A Portaria nº 934, publicada pelo Ministério da Agricultura e Pecuária, elevou o preço mínimo do algodão em pluma de R$ 114,58 para R$ 119,13 por arroba. O valor será aplicado à safra 2026/27, com períodos de vigência diferentes conforme a região produtora.

No Centro-Oeste, em Minas Gerais e no oeste da Bahia, onde está concentrada a maior parte da produção nacional, o novo preço valerá entre maio de 2027 e abril de 2028. No Sul e no Sudeste, com exceção de Minas Gerais, a vigência começará em março de 2027. Nas demais áreas do Norte e do Nordeste, a referência entrará em vigor em julho do próximo ano.

O governo também aumentou o preço mínimo do algodão em caroço, de R$ 45,83 para R$ 47,65 por 15 quilos. Para o caroço de algodão, utilizado principalmente na alimentação animal e na fabricação de óleo, o valor passou de R$ 6,73 para R$ 7,15, alta de 6,24%.

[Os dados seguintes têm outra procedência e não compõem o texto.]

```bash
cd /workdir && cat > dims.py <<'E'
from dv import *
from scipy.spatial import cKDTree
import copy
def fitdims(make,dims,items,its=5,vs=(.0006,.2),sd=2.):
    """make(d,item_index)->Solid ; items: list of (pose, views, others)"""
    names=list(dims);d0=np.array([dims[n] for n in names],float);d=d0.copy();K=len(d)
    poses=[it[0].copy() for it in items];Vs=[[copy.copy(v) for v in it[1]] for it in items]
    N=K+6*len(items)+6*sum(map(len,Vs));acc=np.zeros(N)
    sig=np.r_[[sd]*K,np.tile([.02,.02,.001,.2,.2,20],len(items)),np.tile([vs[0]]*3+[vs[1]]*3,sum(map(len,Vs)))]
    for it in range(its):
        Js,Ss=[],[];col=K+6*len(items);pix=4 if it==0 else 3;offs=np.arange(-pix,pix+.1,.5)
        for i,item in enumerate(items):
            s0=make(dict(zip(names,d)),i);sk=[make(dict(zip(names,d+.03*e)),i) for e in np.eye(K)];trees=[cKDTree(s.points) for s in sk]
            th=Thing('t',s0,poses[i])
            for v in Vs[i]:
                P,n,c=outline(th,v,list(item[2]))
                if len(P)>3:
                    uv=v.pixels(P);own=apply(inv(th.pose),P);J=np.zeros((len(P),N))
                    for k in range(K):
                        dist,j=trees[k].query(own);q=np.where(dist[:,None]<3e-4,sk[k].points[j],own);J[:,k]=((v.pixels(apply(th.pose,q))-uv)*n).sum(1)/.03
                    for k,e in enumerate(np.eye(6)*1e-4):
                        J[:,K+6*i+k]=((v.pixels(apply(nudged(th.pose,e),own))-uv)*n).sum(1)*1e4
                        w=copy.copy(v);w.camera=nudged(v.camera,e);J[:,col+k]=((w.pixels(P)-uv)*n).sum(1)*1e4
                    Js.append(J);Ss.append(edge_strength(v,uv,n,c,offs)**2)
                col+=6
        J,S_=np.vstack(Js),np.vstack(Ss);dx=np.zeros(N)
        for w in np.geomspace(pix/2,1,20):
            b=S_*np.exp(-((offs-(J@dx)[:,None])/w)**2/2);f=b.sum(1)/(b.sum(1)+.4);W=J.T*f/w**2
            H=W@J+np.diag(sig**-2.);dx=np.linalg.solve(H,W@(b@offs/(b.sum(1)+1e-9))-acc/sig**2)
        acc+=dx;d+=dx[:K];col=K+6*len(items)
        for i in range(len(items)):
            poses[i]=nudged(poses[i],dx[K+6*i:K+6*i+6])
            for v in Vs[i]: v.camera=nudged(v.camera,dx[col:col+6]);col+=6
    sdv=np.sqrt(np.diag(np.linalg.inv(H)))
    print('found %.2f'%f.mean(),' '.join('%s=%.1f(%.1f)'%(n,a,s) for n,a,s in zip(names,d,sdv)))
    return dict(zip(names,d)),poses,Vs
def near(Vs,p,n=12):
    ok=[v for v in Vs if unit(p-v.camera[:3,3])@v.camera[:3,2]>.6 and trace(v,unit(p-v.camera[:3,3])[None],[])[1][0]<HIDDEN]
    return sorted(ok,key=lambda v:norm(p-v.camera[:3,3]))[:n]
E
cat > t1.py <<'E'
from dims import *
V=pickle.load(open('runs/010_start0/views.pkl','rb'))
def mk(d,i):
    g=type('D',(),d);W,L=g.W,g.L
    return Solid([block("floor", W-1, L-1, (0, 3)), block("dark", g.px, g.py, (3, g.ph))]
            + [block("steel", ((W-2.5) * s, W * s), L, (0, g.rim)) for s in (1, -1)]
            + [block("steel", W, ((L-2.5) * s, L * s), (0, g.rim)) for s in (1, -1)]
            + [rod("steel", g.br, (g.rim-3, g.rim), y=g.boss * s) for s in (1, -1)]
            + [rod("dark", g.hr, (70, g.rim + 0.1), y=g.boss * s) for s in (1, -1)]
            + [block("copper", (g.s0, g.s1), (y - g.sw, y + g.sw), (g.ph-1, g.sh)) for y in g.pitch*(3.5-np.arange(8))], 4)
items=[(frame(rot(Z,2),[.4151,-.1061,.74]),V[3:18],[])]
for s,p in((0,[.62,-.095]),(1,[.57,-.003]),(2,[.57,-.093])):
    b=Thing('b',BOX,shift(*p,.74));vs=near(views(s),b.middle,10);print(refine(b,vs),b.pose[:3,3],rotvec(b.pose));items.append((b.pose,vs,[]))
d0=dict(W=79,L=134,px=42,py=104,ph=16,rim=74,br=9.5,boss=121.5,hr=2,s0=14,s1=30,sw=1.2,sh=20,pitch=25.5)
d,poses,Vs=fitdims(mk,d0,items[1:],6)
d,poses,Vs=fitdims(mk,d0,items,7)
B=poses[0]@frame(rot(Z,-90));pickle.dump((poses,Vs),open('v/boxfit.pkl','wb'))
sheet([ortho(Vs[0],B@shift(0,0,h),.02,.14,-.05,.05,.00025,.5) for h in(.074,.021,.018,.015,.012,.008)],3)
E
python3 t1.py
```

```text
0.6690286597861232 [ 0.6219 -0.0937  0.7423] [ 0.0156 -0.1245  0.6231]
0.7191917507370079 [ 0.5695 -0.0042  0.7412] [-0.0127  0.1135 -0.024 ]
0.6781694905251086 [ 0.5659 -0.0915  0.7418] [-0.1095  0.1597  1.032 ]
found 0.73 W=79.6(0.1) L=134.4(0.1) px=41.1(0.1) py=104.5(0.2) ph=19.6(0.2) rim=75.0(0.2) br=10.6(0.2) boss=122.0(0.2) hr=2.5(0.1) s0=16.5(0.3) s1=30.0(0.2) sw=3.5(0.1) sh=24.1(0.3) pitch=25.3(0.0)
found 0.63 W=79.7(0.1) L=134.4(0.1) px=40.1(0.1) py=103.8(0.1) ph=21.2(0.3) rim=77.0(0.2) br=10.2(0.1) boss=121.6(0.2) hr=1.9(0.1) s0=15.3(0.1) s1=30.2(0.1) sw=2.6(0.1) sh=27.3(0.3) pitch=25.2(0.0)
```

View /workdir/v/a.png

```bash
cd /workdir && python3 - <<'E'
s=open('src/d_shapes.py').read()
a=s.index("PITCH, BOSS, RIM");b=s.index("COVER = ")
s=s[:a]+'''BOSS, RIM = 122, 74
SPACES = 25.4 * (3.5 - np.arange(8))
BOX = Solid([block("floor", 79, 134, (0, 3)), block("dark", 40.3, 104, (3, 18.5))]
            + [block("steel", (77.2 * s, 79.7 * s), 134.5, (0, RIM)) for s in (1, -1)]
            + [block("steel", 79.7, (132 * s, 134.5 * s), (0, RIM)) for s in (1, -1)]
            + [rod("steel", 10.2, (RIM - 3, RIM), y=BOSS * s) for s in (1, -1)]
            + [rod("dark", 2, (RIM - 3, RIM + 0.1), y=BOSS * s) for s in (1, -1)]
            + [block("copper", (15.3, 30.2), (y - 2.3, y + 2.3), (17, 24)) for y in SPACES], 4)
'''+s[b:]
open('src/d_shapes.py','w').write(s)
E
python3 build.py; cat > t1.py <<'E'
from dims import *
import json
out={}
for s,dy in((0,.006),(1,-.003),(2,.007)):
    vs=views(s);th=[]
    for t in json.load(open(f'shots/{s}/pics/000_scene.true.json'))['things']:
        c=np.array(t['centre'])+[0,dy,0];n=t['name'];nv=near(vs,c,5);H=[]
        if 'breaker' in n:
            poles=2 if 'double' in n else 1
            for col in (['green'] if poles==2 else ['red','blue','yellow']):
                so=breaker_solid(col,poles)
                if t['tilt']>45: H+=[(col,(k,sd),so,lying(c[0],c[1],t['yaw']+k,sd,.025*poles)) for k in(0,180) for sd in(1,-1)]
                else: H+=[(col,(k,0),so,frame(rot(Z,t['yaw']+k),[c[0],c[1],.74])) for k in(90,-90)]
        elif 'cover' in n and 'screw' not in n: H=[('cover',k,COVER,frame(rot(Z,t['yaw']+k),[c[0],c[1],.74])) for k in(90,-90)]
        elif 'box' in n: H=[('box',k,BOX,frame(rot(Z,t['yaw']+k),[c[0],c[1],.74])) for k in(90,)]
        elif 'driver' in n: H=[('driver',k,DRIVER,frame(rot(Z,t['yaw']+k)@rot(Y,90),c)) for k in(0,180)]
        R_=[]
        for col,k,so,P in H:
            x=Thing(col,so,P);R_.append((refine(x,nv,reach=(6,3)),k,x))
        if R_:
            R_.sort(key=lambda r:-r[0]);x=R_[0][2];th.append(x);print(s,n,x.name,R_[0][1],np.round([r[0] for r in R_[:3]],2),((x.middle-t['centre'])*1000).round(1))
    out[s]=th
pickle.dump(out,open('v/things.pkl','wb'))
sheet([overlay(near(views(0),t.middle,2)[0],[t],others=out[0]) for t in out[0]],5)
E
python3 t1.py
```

Os preços integram a Política de Garantia de Preços Mínimos (PGPM). Na prática, funcionam como referência para eventuais operações públicas de apoio à comercialização quando as cotações ficam abaixo do patamar estabelecido. A existência do preço mínimo, porém, não significa que o governo comprará automaticamente a produção. As intervenções dependem de regulamentação, disponibilidade de recursos e decisão das autoridades econômicas.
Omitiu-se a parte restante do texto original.